The 64,000-home social landlord revealed the figure in its annual accounts, and revealed a 65.2% customer satisfaction score.
This is well below the sector median satisfaction rate for 2018, which was 87%, and below the average for the G15 group of London’s largest housing associations, which was 75%.
The company said in the accounts that the low score showed that it needed to do more to improve its repairs service.
A spokesperson for Notting Hill Genesis said the figure was “roughly in line with those given to our legacy organisations, and seeing as the survey was carried out in November 2018 before any changes to our housing management model and before the benefits of the merger could be realised, that is no surprise”.
The accounts also reveal the extent to which the housing association is scaling back on its development plans in the face of a difficult market for outright sale in London.

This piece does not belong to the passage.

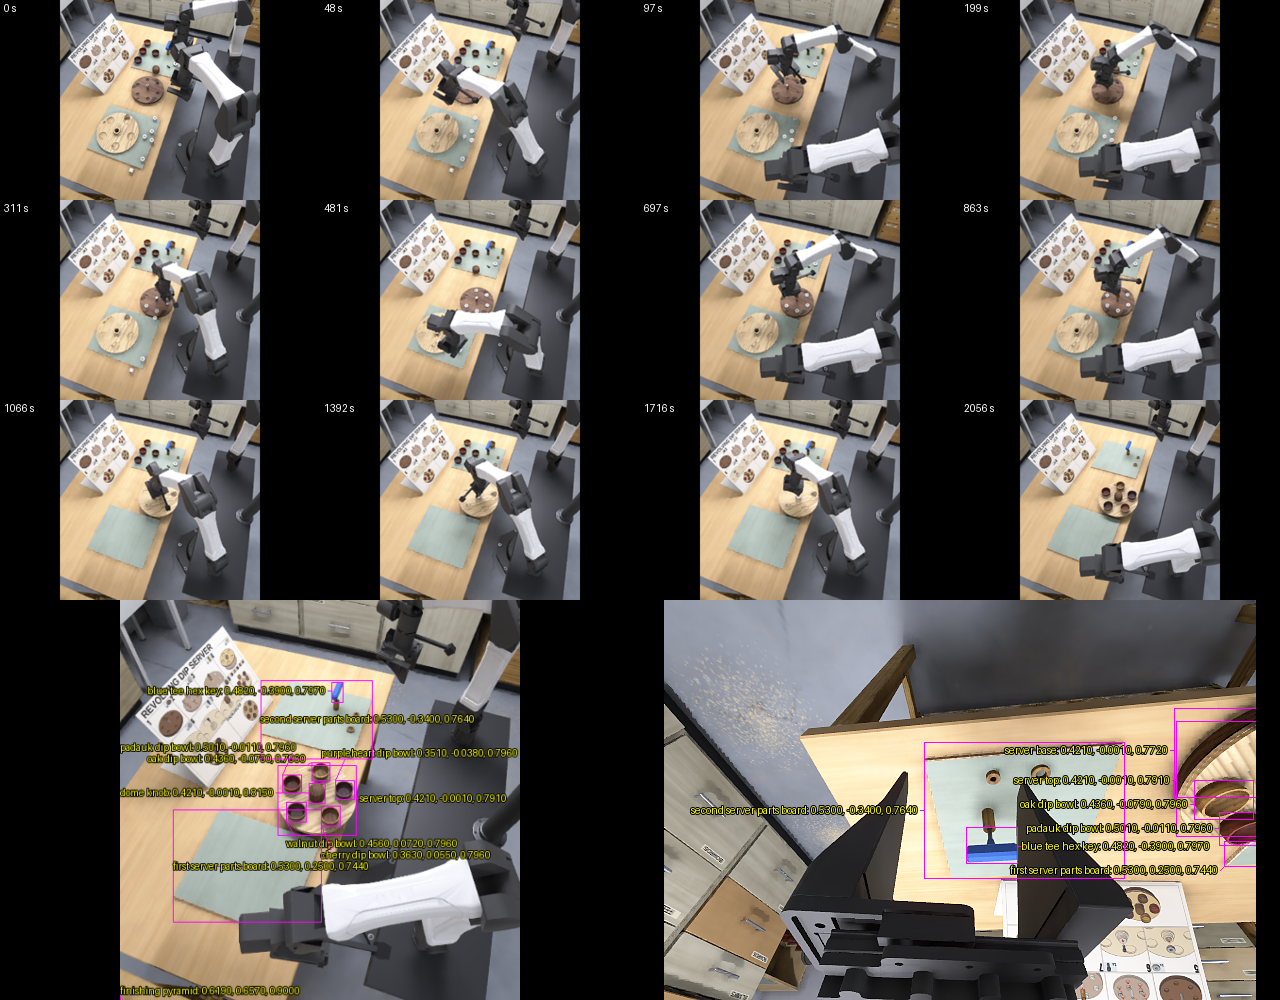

Inside Housing has already reported that Notting Hill Genesis will in the short term only focus on existing projects rather than look to add to its pipeline.
According to the accounts, this has meant the association started work on only 1,018 new homes last year, falling well short of its target of 2,240.
It blamed this on the delay in selling homes built for sale and shared ownership, which saw its homes take on average 26 weeks to sell after being built, well above its target of 12 weeks.
In February, Inside Housing reported that Notting Hill Genesis had 400 homes sitting unsold amid a “massive slowdown” in market sale in London.
The spokesperson said: “The lack of clarity around Brexit is having a profound effect on the sales market in particular with people unsure about whether to buy at this stage, wondering what will happen to house prices and questioning whether interest rates will rise.
“These decisions are even harder for people for whom affordable housing is the only option to get on the housing ladder.”
Notting Hill Genesis’ accounts also showed that it made a surplus of £107.2m last year, down from £136.7m in the previous year.
This reduction was mainly down to the fact that the group’s turnover fell from £695.6m to £670.6m, which was largely due to the fall in the amount of money it made from properties for sale.